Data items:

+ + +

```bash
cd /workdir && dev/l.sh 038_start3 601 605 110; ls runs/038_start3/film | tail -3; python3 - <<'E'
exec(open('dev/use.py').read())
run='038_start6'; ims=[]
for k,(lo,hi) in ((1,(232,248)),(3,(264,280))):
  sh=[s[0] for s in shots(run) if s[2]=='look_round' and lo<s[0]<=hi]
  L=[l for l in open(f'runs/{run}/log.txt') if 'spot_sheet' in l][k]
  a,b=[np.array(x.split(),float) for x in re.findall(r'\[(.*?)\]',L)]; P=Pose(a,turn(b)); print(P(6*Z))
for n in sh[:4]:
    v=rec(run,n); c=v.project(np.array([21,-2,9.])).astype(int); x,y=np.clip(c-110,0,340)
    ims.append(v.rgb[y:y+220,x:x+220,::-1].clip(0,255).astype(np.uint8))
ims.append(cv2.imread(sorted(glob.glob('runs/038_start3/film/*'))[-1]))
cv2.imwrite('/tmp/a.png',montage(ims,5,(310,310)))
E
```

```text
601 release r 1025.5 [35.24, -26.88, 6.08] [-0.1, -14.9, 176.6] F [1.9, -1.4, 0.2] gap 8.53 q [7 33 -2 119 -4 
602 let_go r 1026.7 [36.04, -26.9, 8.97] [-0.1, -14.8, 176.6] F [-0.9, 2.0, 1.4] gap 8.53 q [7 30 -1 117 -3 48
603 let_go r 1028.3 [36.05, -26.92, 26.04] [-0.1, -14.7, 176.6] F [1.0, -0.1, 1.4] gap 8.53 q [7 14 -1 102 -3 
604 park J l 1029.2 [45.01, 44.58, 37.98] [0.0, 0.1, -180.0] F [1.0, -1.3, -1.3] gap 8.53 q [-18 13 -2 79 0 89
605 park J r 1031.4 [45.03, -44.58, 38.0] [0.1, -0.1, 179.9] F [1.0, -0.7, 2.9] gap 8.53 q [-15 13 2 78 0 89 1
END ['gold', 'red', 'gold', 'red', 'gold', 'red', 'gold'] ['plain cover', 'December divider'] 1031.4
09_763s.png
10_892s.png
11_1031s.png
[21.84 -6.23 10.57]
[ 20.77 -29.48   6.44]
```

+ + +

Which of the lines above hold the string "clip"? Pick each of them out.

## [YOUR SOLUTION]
    v=rec(run,n); c=v.project(np.array([21,-2,9.])).astype(int); x,y=np.clip(c-110,0,340)
    ims.append(v.rgb[y:y+220,x:x+220,::-1].clip(0,255).astype(np.uint8))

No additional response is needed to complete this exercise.